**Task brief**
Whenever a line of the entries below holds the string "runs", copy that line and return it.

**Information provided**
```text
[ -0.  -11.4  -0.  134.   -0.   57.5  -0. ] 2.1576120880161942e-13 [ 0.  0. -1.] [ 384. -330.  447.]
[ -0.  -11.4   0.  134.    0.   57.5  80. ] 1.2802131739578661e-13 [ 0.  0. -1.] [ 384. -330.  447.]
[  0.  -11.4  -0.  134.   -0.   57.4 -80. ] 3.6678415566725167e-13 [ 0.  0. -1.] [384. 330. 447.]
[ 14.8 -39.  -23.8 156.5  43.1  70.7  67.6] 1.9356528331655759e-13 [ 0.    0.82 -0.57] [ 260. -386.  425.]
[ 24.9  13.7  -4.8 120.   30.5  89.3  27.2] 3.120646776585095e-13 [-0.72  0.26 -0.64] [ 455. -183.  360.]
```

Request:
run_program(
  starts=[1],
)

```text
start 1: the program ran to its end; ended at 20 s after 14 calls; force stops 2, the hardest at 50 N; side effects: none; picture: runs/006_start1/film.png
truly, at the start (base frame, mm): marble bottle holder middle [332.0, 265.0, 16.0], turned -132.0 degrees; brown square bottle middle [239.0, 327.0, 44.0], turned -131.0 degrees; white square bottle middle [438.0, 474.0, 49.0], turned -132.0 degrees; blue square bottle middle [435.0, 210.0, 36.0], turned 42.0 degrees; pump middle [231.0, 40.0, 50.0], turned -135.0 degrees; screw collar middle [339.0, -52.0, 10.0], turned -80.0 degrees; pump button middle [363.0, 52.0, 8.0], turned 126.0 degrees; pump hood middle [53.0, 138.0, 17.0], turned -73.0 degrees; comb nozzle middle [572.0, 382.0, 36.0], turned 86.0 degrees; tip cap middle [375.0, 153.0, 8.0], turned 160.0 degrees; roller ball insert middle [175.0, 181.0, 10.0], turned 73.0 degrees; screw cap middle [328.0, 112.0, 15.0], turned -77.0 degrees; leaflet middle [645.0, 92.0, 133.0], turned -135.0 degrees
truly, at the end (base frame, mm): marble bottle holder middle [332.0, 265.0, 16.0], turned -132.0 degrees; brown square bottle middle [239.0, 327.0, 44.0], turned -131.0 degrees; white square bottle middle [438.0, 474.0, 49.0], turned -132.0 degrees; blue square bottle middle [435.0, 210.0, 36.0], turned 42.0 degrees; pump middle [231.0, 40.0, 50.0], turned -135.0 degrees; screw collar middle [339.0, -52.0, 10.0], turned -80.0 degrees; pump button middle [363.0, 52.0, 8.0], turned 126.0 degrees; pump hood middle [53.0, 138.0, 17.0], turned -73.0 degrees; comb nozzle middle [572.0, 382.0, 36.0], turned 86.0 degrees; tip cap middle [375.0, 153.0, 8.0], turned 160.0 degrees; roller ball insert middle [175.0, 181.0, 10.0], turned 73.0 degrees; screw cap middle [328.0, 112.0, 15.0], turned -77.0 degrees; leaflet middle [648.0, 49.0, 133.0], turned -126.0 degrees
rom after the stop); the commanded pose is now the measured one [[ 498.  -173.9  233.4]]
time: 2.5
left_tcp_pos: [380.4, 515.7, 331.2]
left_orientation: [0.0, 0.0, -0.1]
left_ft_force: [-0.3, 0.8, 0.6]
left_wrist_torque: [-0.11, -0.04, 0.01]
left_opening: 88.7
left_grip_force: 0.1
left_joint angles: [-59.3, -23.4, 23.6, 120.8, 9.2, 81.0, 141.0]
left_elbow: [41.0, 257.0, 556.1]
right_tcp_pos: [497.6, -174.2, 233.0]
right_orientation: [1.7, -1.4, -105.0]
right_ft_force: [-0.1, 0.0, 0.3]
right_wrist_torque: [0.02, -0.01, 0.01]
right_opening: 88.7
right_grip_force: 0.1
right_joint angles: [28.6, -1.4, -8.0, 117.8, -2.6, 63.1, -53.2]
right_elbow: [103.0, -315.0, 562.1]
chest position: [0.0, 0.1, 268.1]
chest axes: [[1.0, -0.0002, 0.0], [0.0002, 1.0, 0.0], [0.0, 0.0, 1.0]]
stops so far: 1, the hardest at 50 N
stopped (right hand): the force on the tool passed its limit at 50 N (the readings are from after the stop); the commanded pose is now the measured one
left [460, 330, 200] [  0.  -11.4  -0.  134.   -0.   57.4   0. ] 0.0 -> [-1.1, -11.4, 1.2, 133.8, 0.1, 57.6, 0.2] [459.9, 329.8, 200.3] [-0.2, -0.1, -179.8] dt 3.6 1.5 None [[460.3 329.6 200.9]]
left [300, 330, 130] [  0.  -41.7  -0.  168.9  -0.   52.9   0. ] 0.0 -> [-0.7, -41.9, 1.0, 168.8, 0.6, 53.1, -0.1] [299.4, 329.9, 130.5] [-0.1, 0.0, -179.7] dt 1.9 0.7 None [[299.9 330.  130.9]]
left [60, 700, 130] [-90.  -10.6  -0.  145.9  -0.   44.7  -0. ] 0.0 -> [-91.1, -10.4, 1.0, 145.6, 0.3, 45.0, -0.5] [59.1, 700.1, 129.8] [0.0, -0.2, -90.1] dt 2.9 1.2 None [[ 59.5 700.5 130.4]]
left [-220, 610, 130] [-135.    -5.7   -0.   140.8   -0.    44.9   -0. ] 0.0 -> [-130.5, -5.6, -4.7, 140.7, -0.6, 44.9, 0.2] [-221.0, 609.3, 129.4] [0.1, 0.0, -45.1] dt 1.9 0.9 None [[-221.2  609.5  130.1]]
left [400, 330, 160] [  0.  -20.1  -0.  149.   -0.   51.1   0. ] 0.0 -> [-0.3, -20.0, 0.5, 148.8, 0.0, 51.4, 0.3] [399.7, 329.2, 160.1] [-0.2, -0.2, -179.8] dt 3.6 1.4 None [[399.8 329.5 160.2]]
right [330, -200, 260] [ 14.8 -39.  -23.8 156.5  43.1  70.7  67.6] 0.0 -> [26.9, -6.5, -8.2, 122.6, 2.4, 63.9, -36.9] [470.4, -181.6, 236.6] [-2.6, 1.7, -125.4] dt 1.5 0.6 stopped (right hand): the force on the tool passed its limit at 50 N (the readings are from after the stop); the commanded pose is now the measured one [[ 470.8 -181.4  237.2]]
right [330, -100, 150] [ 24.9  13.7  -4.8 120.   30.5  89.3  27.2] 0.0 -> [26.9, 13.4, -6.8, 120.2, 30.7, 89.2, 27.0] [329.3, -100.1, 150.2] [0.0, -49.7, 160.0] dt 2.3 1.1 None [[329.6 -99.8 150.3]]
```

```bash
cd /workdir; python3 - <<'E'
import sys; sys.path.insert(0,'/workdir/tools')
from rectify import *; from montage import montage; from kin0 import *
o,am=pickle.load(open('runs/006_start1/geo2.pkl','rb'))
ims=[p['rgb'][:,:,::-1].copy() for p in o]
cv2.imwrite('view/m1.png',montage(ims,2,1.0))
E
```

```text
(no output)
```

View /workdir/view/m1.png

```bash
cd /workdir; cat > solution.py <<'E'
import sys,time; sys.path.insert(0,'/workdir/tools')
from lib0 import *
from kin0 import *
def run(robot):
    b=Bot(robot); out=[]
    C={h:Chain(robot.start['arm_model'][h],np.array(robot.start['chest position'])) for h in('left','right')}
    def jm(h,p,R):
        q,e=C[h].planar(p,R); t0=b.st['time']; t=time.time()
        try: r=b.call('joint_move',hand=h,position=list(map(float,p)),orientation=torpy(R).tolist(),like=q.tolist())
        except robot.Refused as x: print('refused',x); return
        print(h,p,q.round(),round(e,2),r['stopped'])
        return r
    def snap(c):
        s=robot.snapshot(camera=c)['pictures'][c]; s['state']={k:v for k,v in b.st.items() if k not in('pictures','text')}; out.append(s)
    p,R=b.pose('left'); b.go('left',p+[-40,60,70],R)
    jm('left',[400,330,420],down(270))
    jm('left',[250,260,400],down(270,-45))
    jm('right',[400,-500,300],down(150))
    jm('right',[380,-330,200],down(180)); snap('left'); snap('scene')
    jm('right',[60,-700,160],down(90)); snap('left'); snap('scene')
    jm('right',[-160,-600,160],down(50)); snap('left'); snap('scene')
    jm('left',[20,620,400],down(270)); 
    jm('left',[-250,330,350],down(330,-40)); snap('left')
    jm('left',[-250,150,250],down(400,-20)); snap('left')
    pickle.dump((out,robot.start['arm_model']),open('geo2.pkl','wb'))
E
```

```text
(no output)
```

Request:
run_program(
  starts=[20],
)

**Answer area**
start 1: the program ran to its end; ended at 20 s after 14 calls; force stops 2, the hardest at 50 N; side effects: none; picture: runs/006_start1/film.png
o,am=pickle.load(open('runs/006_start1/geo2.pkl','rb'))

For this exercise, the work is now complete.